Change gripped her breasts, flattening them against her chest, her body shifting to absorb and redistribute tissue. She backed out of the closet and lay on the rag rug in the tiny living room, her eyes clenched shut, her mind grappling with the change, holding it at bay. When the hunger woke to fullness in her, would Joe be safe?

 

* * *

 

Kelly Patterson sat on the dirty laundry in his armchair and looked at his apartment. In the two weeks since he had moved in, he had managed to get it as messy as any other place he had lived—crushed beer cans mingling with wadded potato chip bags and filthy socks on the floor, an assortment of dirty shirts and jeans draped across most of the furniture, and a couple crumpled TV dinner trays on the lamp table, right next to the rings left on the wood by wet cans. Sawdust he carried home from the construction site in the cuffs of his pants and in the waffles on his work-boots mixed with everything else, but its clean wood scent couldn’t compete with the odor of decay, which was almost a color in the air, spiced but not diminished by the scent of soured beer.

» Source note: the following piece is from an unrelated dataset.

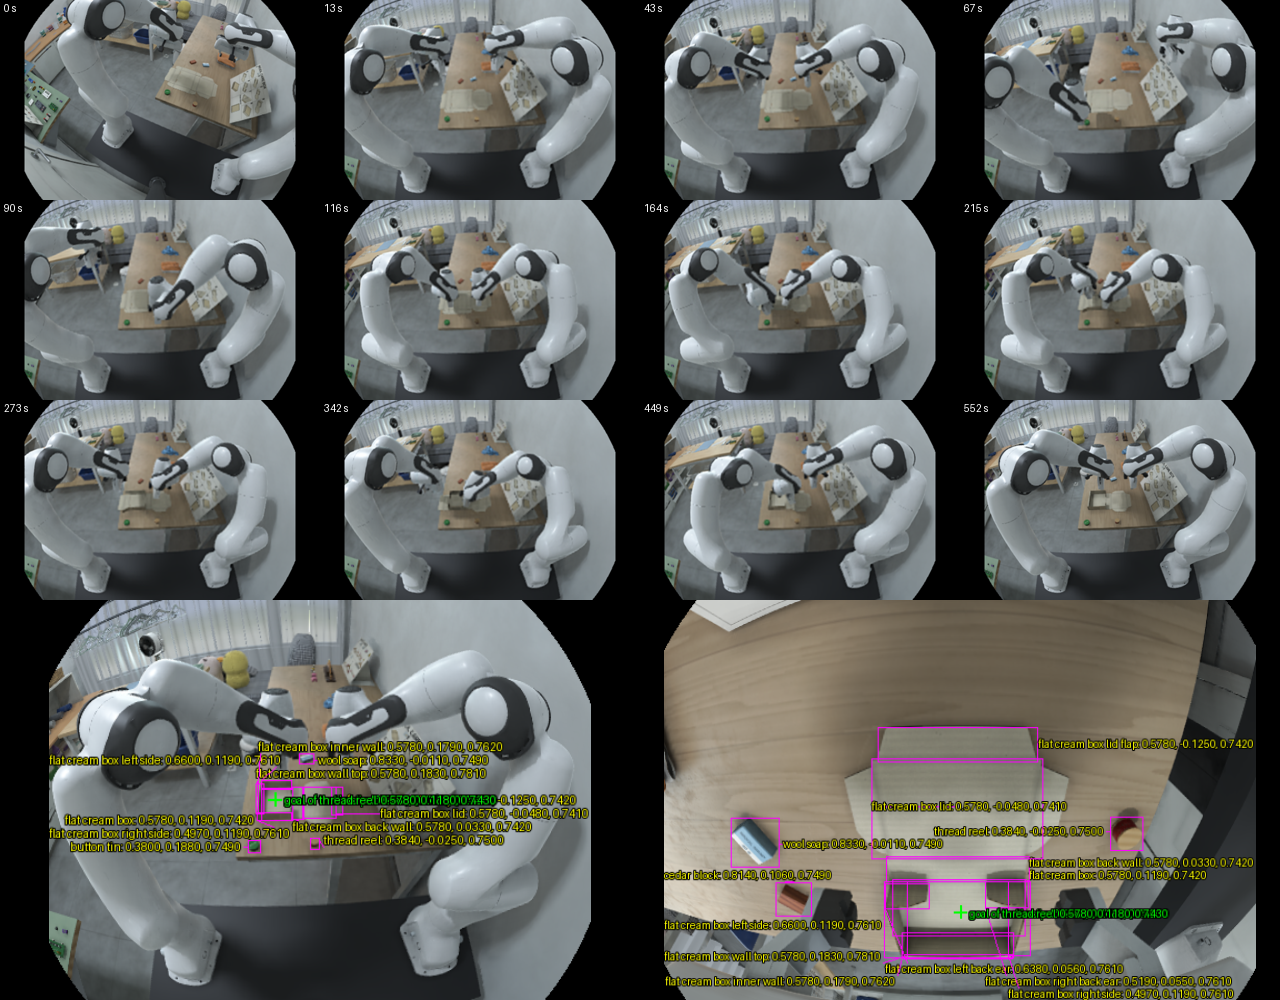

By morning it would all be cleaned up and he would have to start over. No matter how much he challenged his animal self, it always rose to the challenge and exceeded it.

Kelly scratched a stubbled cheek. The night Sonya-the-sudden had bitten him—he had forgotten that she had asked him not to come by that night, and he had a record album he was convinced she should hear—the night she had bitten him, he had visualized many scenarios, but never one to match this reality. Who would ever guess that somewhere inside his sloppy self lurked a finicky creature?

Maybe he should stop teasing himself, leave the place neat once and see what his alter ego would do when housekeeping didn’t get in its way. Adult onset lycanthropy. It was still so new and weird. There were lots of experiments he hadn’t tried yet. Like, what would he do in the woods? Maybe he should throw a couple blankets, kibble, and a dog dish into the Jeep, drive out into the woods and check it out—if not tonight, tomorrow. He had never had any woods sense. What if he got lost? Lost, forty, and naked in the early morning. An ugly thing to contemplate.